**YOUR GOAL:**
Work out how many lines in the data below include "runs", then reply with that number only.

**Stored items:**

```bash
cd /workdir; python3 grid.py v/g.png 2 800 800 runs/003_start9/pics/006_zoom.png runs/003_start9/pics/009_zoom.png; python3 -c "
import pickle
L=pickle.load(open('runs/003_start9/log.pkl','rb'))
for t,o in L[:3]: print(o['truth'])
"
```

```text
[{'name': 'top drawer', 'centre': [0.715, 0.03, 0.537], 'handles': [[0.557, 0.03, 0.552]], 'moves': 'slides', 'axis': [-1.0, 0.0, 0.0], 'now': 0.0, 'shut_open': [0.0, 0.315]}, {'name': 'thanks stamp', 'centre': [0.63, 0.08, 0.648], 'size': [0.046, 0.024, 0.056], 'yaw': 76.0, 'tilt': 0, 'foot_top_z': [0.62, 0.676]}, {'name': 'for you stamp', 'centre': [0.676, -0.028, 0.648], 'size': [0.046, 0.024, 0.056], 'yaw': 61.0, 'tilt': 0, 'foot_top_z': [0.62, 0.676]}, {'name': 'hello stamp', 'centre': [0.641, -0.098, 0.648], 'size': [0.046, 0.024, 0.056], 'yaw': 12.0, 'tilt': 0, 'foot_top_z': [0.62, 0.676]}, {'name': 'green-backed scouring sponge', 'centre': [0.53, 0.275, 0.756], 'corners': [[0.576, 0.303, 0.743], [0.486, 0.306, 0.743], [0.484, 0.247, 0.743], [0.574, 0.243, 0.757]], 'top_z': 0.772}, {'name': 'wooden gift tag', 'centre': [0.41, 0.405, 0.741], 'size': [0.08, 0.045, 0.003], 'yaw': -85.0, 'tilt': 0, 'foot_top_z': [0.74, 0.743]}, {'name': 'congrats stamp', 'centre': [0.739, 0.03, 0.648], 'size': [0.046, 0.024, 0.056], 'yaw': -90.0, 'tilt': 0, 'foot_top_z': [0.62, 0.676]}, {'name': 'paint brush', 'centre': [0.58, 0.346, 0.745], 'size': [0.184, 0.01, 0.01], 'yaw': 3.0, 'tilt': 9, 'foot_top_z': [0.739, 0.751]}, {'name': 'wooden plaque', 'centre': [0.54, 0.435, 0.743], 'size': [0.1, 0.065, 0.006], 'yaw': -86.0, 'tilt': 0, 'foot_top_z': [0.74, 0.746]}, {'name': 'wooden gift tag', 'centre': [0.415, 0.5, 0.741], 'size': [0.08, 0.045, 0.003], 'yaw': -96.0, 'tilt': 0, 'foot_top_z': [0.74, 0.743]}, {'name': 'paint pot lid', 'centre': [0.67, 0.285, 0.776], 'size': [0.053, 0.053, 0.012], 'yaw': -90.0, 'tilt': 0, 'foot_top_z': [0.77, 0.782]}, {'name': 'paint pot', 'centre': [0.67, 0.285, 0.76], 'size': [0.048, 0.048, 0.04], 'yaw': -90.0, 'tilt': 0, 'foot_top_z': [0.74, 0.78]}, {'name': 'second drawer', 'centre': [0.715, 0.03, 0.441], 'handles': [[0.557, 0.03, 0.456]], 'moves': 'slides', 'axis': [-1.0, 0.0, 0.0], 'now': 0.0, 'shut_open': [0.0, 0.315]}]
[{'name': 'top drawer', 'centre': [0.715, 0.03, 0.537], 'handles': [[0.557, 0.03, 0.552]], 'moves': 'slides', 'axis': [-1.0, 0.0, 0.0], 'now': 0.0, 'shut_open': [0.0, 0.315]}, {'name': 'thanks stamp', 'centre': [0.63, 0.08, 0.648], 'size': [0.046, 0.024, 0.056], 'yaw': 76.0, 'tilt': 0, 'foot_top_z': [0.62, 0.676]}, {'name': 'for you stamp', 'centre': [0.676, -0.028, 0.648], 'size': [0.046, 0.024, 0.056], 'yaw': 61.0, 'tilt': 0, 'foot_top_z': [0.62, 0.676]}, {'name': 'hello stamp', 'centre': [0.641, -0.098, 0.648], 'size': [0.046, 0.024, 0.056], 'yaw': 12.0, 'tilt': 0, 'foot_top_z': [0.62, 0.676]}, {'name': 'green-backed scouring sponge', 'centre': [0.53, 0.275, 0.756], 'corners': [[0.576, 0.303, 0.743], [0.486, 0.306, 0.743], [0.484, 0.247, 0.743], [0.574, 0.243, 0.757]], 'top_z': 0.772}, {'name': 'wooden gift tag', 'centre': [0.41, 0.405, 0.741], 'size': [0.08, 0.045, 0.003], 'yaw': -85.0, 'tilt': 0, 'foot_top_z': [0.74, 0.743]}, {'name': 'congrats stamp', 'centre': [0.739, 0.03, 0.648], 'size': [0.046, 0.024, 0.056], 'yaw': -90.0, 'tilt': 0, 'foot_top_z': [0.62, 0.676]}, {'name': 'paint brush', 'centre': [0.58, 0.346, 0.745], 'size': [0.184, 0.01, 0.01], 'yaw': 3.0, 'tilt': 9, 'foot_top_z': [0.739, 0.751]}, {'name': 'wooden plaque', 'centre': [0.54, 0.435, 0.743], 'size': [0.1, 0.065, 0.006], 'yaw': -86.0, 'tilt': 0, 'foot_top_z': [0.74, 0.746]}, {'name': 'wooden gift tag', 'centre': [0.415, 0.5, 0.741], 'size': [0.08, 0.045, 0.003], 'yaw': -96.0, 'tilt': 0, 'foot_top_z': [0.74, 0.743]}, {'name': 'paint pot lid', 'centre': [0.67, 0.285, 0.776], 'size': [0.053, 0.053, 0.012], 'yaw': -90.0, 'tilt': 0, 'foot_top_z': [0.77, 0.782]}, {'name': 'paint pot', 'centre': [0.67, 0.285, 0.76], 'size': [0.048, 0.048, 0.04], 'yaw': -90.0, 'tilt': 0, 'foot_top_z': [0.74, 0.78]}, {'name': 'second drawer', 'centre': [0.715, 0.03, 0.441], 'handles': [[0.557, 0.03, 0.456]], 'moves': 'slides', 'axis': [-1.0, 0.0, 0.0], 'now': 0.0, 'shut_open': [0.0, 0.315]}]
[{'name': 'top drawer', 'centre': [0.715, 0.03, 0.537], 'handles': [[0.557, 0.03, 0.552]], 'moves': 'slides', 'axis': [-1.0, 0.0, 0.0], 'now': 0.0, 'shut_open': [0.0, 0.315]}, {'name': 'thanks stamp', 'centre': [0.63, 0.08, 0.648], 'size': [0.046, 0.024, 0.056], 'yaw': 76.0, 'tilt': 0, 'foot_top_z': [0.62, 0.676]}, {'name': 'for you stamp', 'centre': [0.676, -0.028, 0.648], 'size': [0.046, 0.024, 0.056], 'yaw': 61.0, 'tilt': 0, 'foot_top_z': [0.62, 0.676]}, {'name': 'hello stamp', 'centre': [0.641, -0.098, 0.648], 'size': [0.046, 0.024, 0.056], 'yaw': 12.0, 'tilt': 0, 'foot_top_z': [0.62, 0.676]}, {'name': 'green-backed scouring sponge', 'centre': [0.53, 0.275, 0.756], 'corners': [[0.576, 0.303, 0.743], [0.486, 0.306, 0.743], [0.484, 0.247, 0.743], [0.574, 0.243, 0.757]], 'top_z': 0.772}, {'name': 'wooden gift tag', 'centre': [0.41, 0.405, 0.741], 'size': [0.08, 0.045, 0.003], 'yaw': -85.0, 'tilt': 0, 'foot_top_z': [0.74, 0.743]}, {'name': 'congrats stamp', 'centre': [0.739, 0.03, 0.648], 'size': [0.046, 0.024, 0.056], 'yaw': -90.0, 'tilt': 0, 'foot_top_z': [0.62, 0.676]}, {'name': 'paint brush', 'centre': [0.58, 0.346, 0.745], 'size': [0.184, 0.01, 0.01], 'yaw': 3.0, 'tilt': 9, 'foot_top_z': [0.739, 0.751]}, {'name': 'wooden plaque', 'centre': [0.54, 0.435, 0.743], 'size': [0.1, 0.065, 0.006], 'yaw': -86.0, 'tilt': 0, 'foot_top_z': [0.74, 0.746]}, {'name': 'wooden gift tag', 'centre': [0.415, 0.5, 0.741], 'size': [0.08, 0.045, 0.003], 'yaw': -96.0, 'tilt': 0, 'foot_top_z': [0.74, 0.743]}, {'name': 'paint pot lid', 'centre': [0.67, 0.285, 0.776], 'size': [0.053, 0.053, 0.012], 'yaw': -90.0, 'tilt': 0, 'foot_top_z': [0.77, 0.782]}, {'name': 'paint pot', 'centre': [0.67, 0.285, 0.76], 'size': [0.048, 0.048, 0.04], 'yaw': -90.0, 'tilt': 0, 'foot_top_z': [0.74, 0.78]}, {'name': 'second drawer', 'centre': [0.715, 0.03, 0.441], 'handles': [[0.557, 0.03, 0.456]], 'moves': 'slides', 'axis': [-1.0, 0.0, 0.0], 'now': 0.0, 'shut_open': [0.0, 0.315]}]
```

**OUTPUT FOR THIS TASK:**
2